Abstract
In this paper, we present and study a new algorithm for the Maximum Satisfiability (Max Sat) problem. The algorithm, GO-MOCE, is based on the Method of Conditional Expectations (MOCE, also known as Johnson’s Algorithm), and applies a greedy variable ordering to it. We conduct an extensive empirical evaluation on two collections of instances – instances from a past Max Sat competition and random instances. We show that GO-MOCE reduces the number of unsatisfied clauses by tens of percents as compared to MOCE. We prove that, using tailored data structures we designed, GO-MOCE retains the linear time complexity. Moreover, its runtime overhead in our experiments is at most 10%. We combine GO-MOCE with CCLS, a state-of-the-art solver, and show that the combined solver improves CCLS on the above mentioned collections.

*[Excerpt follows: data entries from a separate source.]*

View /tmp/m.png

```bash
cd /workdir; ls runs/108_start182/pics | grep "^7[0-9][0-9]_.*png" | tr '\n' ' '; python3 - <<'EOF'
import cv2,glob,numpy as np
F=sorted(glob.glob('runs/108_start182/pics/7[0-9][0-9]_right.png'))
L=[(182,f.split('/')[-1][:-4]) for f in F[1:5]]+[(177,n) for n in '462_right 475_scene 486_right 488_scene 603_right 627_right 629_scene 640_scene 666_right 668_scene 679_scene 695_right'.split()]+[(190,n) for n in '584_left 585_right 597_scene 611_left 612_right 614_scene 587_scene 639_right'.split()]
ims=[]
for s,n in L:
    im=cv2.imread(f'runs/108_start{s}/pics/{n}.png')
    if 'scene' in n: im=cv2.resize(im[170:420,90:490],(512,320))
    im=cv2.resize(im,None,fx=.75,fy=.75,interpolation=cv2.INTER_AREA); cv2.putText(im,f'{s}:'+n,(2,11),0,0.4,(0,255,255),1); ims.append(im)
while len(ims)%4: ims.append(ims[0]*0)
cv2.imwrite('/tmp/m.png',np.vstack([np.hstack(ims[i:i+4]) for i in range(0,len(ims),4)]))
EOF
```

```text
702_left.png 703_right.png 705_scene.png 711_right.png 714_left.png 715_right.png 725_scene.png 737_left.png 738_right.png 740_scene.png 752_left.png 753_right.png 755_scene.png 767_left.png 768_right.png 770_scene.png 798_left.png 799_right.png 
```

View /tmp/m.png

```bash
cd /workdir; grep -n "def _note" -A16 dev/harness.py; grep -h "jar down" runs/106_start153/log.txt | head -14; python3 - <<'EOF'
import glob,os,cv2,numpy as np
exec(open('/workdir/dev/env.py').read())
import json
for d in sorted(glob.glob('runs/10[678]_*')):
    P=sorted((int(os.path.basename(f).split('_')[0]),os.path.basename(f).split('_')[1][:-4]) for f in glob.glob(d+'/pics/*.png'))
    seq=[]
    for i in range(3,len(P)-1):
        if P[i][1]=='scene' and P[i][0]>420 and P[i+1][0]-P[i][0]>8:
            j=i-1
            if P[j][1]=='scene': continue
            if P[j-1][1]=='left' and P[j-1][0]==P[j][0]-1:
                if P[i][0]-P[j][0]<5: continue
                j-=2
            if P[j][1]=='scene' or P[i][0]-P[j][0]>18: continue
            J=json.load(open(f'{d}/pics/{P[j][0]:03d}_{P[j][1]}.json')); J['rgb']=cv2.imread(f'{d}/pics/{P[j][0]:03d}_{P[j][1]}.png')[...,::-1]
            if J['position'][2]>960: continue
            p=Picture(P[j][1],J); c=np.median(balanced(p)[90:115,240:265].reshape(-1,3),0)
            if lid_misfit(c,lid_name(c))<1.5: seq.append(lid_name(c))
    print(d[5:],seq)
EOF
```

We thank David Gamarnik, MohammadTaghi Hajiaghayi, Dmitry Panchenko, and Gregory Sorkin for helpful information and correspondence regarding bounds on the optimum of Max \(r\)-Sat. This research was partially supported by the Milken Families Foundation Chair in Mathematics, by the Lynne and William Frankel Foundation for Computer Science, and by the Israeli Council for Higher Education (CHE) via the Data Science Research Center, Ben-Gurion University of the Negev.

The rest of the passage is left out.